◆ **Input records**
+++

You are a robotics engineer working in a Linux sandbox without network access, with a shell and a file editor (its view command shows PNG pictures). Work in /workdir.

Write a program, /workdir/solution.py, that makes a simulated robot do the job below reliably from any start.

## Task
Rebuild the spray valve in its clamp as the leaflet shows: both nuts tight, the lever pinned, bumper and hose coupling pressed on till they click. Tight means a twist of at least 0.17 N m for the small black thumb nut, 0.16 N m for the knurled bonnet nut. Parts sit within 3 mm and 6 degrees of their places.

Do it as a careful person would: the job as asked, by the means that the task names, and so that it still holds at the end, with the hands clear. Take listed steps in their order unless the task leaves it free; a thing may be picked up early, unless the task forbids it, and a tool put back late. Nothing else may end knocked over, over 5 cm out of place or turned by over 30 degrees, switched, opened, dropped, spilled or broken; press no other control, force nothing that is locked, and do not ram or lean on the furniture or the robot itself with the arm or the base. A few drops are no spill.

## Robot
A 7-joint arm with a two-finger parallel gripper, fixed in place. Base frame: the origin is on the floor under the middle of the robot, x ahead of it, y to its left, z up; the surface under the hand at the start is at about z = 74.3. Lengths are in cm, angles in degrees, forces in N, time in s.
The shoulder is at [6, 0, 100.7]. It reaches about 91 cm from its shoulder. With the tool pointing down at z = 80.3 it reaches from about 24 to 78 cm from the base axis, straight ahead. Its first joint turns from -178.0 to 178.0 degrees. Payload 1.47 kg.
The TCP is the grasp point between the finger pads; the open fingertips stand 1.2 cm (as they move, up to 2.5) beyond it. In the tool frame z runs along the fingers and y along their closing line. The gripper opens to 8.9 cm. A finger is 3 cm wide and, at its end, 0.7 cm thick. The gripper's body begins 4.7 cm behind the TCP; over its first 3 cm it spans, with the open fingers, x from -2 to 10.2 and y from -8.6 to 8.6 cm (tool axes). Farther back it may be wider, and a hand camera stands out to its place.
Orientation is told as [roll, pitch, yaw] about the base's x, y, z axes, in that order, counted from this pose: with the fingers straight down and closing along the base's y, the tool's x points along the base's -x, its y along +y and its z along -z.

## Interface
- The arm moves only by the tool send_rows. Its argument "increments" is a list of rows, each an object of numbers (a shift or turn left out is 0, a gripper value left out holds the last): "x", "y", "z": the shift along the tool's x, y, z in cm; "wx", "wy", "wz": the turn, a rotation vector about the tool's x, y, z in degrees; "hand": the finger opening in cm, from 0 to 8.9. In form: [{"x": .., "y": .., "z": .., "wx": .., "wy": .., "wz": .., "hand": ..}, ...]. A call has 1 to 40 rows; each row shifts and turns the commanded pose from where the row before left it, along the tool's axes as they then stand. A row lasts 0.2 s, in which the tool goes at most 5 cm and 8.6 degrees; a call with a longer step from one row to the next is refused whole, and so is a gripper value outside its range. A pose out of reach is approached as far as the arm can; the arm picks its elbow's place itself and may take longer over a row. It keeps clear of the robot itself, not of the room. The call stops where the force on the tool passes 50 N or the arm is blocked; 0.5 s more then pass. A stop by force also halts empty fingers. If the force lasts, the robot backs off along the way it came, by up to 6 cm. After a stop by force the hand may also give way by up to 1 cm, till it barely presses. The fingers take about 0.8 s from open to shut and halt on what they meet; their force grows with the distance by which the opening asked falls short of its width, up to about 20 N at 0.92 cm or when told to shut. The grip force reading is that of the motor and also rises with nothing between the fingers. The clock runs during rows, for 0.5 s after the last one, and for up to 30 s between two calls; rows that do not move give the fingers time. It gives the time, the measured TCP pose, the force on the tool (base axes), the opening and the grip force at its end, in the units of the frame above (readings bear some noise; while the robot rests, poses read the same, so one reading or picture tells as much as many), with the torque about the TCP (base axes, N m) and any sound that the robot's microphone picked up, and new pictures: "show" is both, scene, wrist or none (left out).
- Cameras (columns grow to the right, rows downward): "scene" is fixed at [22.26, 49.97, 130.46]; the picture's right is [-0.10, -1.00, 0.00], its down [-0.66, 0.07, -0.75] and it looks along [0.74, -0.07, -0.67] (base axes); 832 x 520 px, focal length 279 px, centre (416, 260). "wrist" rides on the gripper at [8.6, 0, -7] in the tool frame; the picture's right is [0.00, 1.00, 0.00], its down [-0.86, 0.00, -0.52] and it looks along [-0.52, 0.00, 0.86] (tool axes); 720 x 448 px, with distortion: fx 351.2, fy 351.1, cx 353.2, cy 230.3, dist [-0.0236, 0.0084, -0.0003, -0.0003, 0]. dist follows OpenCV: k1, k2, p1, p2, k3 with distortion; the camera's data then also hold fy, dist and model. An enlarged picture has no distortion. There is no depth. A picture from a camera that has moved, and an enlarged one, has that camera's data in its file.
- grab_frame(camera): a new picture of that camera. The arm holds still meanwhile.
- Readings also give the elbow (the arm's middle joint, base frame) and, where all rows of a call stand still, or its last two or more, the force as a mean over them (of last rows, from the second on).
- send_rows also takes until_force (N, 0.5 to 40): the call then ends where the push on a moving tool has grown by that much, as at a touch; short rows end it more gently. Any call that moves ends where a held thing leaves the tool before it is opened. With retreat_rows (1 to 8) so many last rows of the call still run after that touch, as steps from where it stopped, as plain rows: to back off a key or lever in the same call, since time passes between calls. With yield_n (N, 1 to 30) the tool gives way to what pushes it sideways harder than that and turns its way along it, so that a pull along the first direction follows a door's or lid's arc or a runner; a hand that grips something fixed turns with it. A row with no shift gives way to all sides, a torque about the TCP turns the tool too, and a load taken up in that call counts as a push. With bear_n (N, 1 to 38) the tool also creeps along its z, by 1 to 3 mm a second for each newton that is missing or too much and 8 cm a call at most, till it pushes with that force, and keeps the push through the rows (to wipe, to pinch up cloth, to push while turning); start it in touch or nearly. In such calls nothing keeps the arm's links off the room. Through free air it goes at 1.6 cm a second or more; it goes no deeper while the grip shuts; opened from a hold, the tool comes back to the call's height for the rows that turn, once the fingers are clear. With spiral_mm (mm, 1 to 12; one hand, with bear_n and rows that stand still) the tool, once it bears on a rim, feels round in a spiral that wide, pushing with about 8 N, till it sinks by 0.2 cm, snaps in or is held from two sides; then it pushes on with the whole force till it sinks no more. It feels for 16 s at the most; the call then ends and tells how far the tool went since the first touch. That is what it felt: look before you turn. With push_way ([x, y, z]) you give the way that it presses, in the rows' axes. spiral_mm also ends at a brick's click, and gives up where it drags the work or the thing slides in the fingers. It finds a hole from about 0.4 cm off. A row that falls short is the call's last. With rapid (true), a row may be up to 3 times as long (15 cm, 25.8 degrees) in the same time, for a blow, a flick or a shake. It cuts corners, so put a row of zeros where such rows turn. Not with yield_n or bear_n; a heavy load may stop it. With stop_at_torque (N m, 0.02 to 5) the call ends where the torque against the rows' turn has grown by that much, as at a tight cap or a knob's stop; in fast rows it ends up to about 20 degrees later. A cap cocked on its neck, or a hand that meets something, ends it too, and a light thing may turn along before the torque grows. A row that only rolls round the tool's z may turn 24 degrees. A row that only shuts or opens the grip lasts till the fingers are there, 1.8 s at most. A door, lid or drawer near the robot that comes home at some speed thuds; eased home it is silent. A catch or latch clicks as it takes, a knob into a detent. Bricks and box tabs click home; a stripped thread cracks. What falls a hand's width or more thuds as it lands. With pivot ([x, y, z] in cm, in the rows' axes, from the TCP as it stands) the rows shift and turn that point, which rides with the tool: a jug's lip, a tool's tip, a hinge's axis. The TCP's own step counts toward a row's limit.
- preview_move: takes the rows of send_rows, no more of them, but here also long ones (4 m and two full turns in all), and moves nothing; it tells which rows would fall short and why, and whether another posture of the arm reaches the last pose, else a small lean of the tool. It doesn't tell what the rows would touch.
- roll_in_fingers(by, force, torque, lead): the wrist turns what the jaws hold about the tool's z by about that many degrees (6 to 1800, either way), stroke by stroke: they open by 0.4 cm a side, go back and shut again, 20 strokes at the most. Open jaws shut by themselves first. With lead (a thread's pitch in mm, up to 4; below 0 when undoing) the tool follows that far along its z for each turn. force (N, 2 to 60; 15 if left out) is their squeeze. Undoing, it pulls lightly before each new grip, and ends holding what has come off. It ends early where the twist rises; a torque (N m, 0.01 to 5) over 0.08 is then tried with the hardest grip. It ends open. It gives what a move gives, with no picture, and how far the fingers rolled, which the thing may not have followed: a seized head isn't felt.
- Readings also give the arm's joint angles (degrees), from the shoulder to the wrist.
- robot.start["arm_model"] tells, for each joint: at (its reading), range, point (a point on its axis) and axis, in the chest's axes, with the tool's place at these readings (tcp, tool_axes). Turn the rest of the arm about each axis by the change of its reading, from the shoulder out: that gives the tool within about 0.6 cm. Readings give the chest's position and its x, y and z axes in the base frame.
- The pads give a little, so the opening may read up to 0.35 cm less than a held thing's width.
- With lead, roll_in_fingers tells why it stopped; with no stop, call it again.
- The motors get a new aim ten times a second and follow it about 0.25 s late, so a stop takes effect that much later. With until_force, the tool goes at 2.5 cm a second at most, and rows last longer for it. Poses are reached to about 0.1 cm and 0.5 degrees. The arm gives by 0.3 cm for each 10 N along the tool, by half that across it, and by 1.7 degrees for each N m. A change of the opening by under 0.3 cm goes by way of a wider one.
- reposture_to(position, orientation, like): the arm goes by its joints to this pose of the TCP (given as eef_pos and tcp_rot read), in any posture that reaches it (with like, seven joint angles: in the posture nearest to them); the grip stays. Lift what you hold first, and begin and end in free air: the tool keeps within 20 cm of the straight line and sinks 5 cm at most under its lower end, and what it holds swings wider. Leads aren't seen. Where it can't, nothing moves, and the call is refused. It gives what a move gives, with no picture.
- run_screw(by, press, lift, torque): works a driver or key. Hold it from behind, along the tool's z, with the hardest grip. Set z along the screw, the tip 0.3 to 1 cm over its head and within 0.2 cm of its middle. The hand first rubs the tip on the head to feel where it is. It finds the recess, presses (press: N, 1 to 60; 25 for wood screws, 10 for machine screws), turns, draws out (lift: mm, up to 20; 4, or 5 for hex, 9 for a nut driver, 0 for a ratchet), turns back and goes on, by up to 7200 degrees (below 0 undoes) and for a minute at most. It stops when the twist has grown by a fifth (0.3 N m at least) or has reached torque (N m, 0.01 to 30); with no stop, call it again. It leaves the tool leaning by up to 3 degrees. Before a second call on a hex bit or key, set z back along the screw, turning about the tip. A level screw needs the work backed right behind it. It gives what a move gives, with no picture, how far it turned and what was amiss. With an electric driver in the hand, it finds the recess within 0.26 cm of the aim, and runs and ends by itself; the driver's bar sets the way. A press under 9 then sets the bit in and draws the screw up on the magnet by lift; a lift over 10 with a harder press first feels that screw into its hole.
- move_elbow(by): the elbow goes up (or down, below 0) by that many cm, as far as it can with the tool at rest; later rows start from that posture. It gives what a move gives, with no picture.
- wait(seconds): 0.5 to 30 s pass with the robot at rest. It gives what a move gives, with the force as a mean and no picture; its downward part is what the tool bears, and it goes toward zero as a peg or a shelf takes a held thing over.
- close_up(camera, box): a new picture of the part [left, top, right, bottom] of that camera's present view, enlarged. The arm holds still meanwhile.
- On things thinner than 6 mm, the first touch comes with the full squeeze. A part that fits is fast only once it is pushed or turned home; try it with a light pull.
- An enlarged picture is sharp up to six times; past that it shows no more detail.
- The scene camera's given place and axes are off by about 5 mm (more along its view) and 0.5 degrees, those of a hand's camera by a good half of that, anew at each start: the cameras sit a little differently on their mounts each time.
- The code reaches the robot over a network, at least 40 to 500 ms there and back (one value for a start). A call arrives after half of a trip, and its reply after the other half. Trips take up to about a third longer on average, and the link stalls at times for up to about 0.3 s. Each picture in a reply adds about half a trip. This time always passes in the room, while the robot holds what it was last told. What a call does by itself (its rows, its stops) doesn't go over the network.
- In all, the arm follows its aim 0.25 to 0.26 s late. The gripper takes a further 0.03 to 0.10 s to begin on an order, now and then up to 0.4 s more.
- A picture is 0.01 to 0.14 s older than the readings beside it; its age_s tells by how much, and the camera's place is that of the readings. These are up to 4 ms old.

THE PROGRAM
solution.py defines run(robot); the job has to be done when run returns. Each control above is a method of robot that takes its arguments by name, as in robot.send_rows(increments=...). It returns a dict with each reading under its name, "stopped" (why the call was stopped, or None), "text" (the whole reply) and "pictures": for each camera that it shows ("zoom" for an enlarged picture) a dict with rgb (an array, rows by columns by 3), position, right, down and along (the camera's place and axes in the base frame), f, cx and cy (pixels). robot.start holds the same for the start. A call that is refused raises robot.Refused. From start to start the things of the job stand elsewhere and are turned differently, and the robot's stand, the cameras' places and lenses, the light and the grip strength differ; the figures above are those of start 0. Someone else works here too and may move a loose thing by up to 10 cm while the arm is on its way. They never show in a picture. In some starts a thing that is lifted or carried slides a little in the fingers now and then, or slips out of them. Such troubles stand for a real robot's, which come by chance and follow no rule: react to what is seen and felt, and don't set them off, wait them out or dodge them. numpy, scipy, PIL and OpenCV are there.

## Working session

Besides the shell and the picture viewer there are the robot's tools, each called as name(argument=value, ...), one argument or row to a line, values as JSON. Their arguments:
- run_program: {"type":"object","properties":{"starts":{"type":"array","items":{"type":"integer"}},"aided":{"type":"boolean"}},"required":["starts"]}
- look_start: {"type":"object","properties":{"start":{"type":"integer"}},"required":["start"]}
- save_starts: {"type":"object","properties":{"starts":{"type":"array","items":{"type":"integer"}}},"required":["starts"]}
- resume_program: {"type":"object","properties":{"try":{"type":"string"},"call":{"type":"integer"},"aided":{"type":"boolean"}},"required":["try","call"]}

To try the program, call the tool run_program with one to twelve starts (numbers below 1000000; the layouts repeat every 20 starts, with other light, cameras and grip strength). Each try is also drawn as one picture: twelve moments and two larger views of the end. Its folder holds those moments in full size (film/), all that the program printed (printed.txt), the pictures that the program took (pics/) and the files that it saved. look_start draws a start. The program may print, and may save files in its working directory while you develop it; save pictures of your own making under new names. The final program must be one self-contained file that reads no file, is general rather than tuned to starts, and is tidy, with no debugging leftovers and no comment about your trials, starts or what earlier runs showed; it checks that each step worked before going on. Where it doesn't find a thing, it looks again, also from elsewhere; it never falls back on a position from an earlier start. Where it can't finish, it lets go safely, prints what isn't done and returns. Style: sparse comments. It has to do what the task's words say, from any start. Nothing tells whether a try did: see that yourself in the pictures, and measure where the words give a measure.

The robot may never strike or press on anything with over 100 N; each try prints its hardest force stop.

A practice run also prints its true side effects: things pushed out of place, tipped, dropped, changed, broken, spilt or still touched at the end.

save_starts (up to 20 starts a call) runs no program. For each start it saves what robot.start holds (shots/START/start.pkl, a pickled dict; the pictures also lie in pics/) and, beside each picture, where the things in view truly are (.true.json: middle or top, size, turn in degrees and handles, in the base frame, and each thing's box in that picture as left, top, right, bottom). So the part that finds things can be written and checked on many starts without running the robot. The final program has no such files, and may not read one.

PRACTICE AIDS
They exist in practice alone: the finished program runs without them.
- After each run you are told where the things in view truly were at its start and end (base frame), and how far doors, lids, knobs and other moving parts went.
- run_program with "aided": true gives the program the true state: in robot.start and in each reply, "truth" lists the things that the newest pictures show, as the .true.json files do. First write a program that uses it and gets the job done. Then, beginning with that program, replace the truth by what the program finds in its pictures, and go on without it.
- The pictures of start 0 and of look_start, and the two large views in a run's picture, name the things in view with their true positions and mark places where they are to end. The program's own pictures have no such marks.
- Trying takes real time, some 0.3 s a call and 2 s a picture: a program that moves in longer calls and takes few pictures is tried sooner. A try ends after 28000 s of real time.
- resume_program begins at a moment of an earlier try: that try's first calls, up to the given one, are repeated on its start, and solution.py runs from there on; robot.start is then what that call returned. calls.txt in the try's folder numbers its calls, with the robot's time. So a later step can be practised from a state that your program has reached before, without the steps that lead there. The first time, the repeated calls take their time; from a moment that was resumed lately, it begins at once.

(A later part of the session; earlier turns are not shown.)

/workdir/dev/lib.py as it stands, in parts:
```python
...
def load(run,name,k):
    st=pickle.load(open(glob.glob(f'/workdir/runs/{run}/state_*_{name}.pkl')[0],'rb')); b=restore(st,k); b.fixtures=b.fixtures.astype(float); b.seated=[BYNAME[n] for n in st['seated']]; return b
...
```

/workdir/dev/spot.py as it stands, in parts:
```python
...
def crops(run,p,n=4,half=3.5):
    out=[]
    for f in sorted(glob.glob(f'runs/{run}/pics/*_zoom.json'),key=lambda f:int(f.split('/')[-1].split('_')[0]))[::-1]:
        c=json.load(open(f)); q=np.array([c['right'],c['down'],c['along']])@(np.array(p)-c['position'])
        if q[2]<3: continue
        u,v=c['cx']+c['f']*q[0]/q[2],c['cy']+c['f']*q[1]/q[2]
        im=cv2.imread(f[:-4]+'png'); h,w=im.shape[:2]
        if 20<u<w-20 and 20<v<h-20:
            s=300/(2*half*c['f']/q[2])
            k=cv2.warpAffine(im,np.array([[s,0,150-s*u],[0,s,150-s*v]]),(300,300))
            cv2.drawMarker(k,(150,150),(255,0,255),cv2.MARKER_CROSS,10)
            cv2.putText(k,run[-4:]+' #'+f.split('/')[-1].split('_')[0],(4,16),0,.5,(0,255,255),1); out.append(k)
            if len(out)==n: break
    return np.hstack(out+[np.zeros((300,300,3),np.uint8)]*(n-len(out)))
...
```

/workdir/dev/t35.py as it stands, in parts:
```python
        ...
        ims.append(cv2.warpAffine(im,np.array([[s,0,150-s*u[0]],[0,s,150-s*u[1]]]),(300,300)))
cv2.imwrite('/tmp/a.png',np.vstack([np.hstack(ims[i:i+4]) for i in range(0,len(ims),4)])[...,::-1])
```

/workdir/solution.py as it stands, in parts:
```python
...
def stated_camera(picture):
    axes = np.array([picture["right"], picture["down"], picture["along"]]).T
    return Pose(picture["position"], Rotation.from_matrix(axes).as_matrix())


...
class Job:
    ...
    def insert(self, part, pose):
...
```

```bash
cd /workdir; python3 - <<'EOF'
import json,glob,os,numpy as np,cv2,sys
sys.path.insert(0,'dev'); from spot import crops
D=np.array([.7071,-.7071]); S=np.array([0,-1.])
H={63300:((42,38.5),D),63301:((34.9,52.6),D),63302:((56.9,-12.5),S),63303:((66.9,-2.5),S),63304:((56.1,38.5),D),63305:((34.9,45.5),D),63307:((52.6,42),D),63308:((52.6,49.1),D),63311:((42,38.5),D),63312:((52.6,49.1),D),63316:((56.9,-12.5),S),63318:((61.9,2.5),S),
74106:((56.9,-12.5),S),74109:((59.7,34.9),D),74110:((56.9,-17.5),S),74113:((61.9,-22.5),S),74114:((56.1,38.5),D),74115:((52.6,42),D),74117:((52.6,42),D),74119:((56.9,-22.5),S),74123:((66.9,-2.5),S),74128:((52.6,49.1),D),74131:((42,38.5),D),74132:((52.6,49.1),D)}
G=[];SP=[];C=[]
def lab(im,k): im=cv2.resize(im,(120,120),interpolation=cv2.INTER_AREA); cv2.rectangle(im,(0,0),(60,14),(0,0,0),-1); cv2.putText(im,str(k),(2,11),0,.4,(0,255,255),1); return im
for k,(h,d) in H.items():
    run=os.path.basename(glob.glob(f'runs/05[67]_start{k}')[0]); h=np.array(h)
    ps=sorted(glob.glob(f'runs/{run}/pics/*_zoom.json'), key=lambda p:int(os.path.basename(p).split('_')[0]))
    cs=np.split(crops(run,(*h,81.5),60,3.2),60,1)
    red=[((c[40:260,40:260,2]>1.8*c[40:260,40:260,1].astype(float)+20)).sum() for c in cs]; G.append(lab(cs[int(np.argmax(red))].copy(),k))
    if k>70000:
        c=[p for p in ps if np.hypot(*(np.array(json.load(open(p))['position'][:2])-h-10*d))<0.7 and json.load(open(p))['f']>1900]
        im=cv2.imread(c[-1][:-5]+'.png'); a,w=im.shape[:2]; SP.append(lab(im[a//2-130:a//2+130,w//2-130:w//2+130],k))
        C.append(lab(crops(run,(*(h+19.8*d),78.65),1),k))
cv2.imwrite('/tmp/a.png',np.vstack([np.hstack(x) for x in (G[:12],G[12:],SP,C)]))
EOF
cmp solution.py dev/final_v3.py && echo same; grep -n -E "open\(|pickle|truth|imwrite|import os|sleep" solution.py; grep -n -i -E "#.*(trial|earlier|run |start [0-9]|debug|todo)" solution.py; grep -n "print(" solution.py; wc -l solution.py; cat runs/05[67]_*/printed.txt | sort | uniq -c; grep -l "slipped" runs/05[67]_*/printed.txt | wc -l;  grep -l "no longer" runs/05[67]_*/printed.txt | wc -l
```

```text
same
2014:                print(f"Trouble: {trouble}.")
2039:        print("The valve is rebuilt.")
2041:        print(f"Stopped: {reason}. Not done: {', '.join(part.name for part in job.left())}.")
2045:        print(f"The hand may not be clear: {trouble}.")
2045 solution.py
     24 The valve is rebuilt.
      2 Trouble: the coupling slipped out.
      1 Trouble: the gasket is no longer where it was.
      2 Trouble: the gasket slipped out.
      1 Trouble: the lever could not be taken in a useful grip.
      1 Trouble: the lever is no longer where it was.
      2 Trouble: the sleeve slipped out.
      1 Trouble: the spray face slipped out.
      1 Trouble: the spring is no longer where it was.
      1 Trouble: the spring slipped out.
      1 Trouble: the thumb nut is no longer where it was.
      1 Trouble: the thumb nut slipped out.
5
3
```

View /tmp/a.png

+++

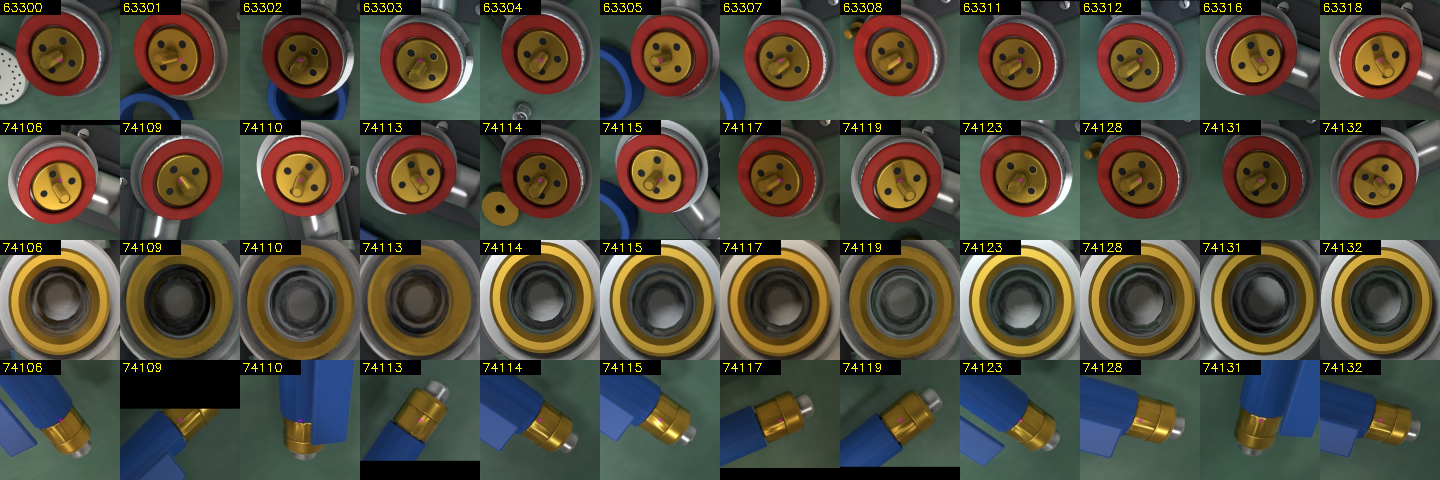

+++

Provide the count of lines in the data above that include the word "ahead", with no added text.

2